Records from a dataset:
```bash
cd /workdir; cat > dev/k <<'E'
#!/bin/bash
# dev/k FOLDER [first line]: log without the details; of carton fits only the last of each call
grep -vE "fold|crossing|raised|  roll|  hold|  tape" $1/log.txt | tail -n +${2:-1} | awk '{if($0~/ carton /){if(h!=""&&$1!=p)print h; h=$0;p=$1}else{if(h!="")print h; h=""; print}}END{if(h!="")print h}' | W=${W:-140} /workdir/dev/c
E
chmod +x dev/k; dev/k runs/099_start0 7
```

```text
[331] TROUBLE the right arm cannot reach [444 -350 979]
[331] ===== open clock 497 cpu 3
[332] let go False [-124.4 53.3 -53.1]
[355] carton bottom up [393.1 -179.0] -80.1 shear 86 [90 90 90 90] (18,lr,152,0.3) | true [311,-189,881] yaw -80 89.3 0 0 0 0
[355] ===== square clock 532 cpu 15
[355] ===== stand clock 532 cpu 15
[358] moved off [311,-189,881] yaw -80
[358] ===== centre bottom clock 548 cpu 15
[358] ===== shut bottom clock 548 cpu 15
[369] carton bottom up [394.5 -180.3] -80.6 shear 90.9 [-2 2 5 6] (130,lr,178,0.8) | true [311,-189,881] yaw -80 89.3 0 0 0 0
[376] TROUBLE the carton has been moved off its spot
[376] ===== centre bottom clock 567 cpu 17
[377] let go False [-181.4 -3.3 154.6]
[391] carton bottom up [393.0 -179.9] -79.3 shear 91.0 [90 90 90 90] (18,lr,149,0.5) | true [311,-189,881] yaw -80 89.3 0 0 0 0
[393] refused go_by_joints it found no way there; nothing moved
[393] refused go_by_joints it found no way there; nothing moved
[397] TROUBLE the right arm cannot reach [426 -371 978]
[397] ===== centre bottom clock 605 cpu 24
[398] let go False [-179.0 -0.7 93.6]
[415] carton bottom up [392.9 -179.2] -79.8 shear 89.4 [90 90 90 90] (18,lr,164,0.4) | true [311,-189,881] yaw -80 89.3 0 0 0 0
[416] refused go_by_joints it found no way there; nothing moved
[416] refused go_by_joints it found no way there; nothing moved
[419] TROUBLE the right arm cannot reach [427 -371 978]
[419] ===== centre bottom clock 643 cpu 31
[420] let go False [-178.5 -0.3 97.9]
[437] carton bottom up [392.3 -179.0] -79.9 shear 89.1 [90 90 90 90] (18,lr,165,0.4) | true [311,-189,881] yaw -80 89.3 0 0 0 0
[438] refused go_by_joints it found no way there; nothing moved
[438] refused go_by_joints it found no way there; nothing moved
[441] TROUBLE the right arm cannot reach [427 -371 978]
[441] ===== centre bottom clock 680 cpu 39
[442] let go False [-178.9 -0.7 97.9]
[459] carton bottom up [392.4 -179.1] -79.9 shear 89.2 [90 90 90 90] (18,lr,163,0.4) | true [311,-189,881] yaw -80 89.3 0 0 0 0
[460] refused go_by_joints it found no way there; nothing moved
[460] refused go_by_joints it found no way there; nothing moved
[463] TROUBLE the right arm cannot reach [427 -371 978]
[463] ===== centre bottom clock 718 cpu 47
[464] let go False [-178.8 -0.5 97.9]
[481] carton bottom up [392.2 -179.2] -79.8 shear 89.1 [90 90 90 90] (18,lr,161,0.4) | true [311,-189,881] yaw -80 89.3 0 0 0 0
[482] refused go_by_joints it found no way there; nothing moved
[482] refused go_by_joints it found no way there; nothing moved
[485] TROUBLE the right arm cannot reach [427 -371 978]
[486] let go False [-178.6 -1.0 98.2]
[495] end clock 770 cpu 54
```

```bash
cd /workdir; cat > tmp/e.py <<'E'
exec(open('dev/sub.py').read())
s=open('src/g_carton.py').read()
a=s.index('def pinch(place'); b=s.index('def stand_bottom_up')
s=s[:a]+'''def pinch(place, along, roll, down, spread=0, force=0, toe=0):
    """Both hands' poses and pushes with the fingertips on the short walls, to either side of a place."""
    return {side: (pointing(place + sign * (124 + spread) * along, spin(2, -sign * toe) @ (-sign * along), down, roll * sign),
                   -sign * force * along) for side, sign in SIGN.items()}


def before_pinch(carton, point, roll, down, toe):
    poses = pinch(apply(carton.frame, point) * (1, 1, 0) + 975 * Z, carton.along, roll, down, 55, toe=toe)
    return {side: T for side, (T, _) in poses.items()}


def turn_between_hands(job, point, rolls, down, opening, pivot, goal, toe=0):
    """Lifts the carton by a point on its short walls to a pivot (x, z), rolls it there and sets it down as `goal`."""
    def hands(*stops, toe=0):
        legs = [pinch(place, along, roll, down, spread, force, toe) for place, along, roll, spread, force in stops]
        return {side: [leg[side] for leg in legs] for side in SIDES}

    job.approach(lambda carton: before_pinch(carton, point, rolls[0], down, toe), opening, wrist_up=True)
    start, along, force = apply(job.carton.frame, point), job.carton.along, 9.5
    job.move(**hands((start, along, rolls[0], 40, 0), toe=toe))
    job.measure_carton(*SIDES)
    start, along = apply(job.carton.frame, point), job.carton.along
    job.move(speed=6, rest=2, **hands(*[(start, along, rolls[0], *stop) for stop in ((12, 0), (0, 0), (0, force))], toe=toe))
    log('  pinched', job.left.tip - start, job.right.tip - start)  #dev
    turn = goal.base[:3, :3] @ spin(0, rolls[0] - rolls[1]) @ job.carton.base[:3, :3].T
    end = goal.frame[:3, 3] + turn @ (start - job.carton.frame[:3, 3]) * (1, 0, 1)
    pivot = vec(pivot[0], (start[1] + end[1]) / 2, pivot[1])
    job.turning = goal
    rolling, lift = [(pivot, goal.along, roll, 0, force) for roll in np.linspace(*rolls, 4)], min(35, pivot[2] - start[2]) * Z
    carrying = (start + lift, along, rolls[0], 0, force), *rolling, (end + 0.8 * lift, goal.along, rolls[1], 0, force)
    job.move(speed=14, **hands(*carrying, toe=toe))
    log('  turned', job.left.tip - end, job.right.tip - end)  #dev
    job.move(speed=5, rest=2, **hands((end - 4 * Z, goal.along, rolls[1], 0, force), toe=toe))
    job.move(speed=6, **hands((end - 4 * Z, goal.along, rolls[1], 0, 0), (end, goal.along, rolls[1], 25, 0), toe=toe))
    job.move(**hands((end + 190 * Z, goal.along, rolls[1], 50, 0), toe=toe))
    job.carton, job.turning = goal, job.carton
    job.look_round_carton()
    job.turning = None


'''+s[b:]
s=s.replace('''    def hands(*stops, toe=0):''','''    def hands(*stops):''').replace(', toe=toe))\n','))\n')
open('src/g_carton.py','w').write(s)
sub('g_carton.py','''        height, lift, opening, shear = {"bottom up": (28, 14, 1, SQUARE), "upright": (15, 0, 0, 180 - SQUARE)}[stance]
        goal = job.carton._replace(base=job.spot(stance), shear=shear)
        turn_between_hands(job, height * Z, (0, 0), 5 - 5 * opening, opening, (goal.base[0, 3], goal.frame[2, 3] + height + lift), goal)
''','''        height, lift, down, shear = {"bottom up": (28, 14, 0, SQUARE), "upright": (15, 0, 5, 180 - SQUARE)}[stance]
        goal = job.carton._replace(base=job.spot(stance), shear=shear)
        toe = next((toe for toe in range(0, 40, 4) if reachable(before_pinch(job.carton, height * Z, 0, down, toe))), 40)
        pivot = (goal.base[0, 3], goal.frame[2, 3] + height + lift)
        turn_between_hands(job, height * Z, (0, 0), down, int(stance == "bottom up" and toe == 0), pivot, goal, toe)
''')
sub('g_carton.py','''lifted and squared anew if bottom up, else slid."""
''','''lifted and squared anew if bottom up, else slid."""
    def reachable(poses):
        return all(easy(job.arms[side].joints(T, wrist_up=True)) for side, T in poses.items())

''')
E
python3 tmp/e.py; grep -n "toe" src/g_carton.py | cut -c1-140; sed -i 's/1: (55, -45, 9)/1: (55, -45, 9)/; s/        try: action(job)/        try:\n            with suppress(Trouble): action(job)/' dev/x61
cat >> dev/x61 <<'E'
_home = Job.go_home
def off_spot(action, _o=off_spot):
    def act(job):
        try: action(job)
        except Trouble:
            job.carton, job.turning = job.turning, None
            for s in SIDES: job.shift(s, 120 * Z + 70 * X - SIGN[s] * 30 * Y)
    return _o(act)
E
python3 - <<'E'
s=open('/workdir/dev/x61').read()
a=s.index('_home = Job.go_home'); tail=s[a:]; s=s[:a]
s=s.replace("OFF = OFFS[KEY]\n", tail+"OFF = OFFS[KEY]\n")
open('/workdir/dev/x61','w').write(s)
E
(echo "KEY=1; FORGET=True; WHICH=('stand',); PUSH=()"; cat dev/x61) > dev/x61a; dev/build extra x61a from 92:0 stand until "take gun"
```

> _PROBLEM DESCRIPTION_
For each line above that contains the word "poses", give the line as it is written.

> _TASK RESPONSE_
    """Both hands' poses and pushes with the fingertips on the short walls, to either side of a place."""
    poses = pinch(apply(carton.frame, point) * (1, 1, 0) + 975 * Z, carton.along, roll, down, 55, toe=toe)
    return {side: T for side, (T, _) in poses.items()}
    def reachable(poses):
        return all(easy(job.arms[side].joints(T, wrist_up=True)) for side, T in poses.items())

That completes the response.